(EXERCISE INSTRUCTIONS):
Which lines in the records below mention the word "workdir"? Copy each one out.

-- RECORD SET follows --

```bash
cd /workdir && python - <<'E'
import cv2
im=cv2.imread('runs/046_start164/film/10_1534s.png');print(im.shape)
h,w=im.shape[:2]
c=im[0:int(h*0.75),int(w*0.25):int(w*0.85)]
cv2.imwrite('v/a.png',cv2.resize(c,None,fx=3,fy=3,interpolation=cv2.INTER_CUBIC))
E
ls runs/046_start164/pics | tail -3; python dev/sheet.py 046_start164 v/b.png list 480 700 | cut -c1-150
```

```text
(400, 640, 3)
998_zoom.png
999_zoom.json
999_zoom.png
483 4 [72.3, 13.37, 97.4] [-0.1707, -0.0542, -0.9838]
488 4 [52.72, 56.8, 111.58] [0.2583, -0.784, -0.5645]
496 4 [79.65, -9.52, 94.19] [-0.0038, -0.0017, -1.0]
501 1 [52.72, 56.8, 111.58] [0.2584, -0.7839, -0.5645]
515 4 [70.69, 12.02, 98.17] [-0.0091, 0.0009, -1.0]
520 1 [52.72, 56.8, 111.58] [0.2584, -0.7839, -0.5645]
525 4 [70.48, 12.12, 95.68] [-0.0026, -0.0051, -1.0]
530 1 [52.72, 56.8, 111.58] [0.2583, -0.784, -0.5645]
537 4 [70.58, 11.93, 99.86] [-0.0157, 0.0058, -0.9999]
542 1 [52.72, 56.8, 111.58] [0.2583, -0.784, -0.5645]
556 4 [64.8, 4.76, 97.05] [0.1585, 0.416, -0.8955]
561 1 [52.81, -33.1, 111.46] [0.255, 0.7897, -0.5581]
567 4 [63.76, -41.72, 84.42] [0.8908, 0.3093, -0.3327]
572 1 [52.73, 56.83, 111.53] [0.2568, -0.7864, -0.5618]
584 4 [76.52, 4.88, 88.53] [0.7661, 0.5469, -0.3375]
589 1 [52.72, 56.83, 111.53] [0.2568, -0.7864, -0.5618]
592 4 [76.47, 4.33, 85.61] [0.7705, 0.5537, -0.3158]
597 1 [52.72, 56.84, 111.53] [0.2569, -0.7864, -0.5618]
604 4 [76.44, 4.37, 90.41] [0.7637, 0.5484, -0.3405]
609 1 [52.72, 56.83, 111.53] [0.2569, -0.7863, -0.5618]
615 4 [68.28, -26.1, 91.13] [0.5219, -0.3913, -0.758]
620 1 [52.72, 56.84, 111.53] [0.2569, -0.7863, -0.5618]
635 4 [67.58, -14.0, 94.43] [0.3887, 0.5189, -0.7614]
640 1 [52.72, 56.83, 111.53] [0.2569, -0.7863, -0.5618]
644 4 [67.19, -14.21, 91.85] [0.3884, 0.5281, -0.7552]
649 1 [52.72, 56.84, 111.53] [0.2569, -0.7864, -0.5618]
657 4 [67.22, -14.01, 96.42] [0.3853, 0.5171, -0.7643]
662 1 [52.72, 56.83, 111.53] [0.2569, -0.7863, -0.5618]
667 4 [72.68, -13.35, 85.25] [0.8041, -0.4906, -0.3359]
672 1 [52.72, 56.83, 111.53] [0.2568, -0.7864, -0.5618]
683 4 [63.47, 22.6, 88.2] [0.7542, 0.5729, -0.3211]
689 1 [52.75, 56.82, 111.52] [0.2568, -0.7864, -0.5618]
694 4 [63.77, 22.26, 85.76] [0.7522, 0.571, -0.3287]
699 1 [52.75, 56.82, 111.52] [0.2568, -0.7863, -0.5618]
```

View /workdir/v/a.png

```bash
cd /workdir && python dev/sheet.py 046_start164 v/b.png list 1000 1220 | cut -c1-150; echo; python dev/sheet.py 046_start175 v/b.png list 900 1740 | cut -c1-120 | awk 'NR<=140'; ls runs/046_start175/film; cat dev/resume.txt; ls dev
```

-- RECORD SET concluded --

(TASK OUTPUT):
cd /workdir && python - <<'E'
View /workdir/v/a.png
cd /workdir && python dev/sheet.py 046_start164 v/b.png list 1000 1220 | cut -c1-150; echo; python dev/sheet.py 046_start175 v/b.png list 900 1740 | cut -c1-120 | awk 'NR<=140'; ls runs/046_start175/film; cat dev/resume.txt; ls dev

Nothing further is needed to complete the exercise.